A barmaid had fallen asleep sitting on a milk crate beside the door. Her cowboy boots were sprawled out in a V. Terry got out of the car, put Platinum on the seat, then leaned back in. Neon from a beer sign washed over the right side of his face and gave him the acid green visage of a movie corpse. He gestured at the cocooned bundle.

“Maybe you should hide that baby somewhere, Lila.”

“What?”

“Think about it. They’ll start wiping the girls and women out soon. Because they’re dangerous. They wake up on the wrong side of the bed, so to speak.” He straightened. “I have to get a drink. Good luck.” Her deputy shut the door carefully, as if afraid he might rouse the infant.

Lila watched Terry walk in through the back door of the bar. He didn’t spare a glance for the woman asleep on the milk crate, the heels of her boots planted in the gravel, toes pointed up.





9


Officers Lampley and Murphy had cleared off the crap on the long table in the janitor’s supply room so that Ree’s body could lie in peace. Taking her to the county morgue in the middle of the night was out of the question, and St. Theresa’s was still a madhouse. Tomorrow, if things settled down, one of the officers could transport her remains to Crowder’s Funeral Home on Kruger Street.

Claudia Stephenson sat at the foot of the table in a folding chair, holding an ice pack to her throat. Jeanette came in and sat in another folding chair, at the head of the table.

“I just wanted someone who’d talk to me,” Claudia said. Her voice was husky, hardly more than a whisper. “Ree was always a good listener.”

“I know,” said Jeanette, thinking that was true even though Ree was dead.

“I’m sorry for your loss,” Van said. She was in the open door, her muscular body looking slack with weariness and sorrow.

“You should have used your Taser,” Jeanette said, but she couldn’t muster any real accusation. She was also weary.

“There was no time,” Van said.

“She was going to kill me, Jeanie.” Claudia said this in a tone of apology. “If you want to blame anyone, blame me. I was the one who tried to get the webs off her.” She repeated, “I only wanted someone to chat with.”
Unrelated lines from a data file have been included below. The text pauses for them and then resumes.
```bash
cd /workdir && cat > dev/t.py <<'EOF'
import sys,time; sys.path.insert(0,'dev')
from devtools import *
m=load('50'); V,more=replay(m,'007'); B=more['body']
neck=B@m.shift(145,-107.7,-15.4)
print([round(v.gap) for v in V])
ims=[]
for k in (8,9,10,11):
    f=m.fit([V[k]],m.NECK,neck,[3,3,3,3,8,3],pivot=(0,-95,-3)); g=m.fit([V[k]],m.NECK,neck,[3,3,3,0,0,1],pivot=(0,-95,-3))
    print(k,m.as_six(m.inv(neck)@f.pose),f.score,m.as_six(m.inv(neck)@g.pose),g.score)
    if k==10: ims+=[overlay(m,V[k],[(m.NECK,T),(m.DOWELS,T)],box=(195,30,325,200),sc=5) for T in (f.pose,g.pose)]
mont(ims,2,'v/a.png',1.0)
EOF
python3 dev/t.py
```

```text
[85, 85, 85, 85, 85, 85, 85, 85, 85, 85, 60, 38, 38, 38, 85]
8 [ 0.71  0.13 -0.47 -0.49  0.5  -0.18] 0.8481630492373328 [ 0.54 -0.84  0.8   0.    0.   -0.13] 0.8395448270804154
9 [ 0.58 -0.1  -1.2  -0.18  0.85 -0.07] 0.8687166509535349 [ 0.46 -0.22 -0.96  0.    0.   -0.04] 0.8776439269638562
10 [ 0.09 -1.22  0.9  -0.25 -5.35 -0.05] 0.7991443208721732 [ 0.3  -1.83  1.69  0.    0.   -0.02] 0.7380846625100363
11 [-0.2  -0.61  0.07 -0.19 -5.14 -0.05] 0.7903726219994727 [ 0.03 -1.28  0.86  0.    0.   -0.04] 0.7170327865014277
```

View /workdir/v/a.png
At rest, Ree’s uncovered face was both slack and stunned, lids low, mouth open; it was the in-between expression—between laughs, between smiles—you wore in the photograph that you threw out or deleted from your phone. Someone had scrubbed the blood from her forehead, but the bullet hole was stark and obscene. The tattered webbing hung loose around her hair, lank and wilted instead of fluttering and silken, as dead as Ree herself. The stuff had stopped growing when Ree stopped living.

When Jeanette tried to picture the living Ree, all she could find that was solid was a few moments from that morning. I say you can’t not be bothered by a square of light.